L’achat ou la vente de terrains communautaires sont INTERDITS.
Cordialement, signé le Commissaire des biens communaux de Ixtlan de Juárez 
 ».

Il ne s’agit pas là d’une déclaration de souveraineté mais bien d’autonomie. Ici, la construction du pouvoir n’est pas issue de la souveraineté du peuple mais de celle d’un territoire. Ce bien commun, où il n’y a pas de place pour la propriété privée et où les technologies ont un rôle de renforcement de cette autonomie, est le seul mandat que doit respecter et défendre l’assemblée communautaire.

Jusqu’ici, il est clair que nous faisons référence au concept classique de souveraineté et à sa signification dans cette partie du monde. Nous sommes loin du concept de souveraineté technologique qui parle du développement d’initiatives propres, définies par la vie en communauté, comme un processus de prise de conscience et de renforcement en vue de la transformation sociale. Cette distance est en grande partie alimentée par l’idée erronée de renforcement des communautés à travers les technologies commerciales actuelles pour arriver à une transformation sociale. Nous avons besoin de continuer à tisser des savoirs entre hackers et peuples pour décoloniser le concept de souveraineté technologique et l’exercer depuis l’autonomie.

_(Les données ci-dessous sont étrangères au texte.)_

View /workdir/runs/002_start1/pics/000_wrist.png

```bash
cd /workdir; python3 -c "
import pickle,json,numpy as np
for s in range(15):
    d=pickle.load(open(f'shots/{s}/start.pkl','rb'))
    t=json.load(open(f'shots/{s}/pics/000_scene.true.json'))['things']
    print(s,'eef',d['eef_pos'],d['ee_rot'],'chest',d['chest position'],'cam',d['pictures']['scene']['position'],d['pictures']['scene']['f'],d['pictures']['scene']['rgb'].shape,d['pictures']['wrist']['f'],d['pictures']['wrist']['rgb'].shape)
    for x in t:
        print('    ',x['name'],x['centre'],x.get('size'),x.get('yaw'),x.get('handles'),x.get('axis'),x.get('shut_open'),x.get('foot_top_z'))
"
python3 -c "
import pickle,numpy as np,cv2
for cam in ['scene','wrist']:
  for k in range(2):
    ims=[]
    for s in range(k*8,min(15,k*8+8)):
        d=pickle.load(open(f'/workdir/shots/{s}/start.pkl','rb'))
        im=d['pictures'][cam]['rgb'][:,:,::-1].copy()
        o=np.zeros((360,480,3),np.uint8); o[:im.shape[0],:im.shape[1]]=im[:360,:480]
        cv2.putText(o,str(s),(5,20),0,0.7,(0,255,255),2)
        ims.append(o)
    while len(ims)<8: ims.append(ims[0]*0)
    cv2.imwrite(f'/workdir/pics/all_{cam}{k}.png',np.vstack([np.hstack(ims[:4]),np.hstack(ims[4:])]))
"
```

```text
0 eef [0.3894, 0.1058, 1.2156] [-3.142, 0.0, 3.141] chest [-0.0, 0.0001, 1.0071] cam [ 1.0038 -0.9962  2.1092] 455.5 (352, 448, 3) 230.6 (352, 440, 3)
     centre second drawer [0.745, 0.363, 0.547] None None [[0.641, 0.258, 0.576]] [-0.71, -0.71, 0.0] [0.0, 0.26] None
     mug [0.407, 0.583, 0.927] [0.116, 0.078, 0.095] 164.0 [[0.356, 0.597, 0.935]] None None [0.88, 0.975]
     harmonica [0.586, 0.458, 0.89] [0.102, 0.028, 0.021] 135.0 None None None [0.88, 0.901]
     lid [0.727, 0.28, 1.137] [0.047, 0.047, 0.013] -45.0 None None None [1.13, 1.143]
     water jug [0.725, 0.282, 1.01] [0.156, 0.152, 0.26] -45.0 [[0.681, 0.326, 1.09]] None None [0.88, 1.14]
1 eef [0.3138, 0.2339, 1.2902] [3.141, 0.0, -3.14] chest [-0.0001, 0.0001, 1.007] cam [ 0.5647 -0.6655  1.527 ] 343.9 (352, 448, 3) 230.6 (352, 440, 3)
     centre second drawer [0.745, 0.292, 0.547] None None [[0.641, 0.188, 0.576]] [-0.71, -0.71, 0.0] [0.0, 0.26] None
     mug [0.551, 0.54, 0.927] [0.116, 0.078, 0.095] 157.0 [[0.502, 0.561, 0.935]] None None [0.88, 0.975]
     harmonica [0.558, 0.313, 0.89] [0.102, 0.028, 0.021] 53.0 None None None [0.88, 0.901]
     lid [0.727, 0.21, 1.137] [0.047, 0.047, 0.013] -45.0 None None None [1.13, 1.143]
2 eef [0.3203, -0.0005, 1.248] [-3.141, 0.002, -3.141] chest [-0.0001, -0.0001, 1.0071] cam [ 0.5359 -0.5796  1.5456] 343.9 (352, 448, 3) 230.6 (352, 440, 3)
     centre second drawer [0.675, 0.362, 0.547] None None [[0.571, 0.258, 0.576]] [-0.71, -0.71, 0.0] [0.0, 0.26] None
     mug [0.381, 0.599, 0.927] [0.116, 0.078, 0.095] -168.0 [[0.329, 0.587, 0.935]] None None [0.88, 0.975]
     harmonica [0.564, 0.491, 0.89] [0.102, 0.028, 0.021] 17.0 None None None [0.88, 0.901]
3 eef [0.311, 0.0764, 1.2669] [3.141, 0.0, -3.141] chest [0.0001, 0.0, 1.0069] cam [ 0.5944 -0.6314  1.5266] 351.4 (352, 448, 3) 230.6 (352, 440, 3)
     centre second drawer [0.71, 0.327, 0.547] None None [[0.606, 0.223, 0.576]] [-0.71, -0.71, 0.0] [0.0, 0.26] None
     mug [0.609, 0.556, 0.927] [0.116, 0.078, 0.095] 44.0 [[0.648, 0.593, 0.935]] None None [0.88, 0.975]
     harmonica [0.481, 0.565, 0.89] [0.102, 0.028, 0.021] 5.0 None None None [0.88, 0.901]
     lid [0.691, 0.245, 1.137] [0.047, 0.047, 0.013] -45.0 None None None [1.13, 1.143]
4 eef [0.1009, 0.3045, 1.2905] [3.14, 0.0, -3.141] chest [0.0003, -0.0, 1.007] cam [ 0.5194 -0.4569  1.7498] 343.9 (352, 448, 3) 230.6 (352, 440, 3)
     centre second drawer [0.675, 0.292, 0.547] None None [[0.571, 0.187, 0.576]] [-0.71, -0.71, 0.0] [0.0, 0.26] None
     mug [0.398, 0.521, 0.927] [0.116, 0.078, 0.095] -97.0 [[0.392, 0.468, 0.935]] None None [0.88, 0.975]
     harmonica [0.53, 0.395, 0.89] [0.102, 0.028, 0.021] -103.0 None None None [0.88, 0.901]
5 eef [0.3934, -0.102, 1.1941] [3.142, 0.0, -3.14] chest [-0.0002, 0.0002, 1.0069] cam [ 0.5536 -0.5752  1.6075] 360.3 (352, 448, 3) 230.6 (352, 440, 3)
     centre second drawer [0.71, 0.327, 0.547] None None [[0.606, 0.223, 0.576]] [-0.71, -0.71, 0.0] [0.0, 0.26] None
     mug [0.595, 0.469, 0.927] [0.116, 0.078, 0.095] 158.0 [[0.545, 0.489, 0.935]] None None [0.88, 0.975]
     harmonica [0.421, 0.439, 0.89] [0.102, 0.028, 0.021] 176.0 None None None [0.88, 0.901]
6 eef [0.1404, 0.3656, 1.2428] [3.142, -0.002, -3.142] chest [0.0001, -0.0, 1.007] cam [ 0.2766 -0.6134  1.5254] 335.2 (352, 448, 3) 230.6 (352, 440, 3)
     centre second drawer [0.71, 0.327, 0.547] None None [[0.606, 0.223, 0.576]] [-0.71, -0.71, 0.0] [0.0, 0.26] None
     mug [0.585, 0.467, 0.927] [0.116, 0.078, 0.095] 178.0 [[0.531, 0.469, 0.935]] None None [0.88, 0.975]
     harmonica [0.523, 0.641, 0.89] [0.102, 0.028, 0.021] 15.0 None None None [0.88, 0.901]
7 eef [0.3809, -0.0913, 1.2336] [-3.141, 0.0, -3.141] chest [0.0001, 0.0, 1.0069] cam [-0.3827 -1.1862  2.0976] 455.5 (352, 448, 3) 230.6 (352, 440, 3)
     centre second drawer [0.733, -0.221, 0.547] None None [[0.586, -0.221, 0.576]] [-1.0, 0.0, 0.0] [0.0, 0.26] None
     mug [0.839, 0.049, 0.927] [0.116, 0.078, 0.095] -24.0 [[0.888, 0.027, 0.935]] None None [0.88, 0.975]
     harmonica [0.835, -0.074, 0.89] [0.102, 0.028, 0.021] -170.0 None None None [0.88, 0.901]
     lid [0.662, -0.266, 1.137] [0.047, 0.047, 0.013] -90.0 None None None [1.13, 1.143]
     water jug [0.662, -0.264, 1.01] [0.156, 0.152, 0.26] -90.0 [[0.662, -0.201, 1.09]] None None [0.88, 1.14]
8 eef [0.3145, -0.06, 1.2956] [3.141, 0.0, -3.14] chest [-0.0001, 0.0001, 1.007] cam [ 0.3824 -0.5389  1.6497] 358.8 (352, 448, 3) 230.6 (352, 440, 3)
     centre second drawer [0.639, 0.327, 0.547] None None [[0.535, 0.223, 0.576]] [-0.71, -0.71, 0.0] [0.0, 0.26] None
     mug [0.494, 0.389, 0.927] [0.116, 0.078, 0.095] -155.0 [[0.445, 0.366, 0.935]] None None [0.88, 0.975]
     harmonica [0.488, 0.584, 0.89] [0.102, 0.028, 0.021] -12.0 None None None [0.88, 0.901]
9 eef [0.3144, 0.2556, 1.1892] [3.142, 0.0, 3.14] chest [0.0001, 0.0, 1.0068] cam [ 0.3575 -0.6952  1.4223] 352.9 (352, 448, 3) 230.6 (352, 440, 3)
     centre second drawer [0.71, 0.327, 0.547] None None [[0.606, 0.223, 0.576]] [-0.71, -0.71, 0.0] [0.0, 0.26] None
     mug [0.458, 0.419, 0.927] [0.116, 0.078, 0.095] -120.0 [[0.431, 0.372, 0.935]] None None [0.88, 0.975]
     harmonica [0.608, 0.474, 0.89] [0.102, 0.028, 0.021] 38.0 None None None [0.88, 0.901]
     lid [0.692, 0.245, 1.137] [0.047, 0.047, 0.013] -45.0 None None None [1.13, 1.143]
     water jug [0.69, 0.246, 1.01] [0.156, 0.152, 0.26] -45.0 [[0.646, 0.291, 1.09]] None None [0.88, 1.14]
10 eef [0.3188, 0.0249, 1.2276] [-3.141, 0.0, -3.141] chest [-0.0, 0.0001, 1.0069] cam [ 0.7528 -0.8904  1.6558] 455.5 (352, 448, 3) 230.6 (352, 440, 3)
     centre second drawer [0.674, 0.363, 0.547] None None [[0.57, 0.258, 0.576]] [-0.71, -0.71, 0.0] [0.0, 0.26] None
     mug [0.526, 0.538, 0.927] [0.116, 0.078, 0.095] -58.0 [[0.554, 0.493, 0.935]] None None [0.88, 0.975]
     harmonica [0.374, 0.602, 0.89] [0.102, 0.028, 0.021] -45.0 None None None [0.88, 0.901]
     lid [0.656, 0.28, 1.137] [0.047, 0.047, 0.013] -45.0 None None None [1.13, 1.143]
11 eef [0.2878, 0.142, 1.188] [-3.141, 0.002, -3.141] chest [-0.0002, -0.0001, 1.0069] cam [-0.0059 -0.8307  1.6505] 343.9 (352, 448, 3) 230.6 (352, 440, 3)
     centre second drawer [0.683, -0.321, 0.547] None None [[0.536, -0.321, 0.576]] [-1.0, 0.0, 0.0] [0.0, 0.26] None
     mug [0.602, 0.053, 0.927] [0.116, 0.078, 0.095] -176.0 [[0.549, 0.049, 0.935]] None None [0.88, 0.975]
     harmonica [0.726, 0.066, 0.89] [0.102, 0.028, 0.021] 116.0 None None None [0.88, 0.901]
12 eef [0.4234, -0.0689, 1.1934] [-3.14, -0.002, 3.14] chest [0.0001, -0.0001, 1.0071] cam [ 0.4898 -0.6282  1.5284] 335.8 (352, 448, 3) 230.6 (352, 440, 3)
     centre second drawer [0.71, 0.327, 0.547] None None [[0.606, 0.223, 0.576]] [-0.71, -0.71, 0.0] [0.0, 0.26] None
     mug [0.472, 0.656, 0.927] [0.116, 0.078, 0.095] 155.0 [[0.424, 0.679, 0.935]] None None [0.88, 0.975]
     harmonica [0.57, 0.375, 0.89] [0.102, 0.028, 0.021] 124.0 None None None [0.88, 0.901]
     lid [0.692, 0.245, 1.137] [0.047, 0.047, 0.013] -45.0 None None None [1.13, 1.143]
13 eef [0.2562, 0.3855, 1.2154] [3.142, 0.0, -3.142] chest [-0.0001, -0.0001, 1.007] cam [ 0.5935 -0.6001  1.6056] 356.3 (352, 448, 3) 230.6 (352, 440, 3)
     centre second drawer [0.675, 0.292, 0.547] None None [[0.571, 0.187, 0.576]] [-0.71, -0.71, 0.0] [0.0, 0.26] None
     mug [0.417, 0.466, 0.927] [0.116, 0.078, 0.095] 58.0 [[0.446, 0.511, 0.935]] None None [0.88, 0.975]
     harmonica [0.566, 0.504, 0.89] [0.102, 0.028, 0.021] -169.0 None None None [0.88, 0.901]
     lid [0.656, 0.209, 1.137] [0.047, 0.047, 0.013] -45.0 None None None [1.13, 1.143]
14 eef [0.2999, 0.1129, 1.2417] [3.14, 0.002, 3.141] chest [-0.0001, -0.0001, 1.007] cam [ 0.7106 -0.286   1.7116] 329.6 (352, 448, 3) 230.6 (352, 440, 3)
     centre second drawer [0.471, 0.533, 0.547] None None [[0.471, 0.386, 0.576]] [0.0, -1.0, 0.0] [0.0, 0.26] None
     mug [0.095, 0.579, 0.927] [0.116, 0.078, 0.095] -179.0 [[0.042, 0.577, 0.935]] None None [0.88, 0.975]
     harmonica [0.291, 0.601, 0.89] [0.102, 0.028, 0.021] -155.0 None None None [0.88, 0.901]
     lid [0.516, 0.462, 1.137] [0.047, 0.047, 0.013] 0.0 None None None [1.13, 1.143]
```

C’est pour cette raison que, lorsque la communauté hacker du mouvement du logiciel libre propose de comprendre ces initiatives depuis la perspective de la souveraineté technologique, nous ne rencontrons pas l’écho attendu ; la signification est différente. Apparemment, il s’agit d’un conflit, même si en réalité, c’est un point de rencontre : nous avons besoin de décoloniser le langage et comme le dit si bien Alex Haché : « Si l’idée peut être racontée, cela signifie qu’elle peut aussi pénétrer l’imaginaire social et produire un effet radical et transformateur  ».

Nous sommes dans un bon moment pour initier un dialogue entre souveraineté technologique et autonomie, comprise telle qu’elle est vécue dans cette partie du monde, par les peuples autochtones du sud-est mexicain.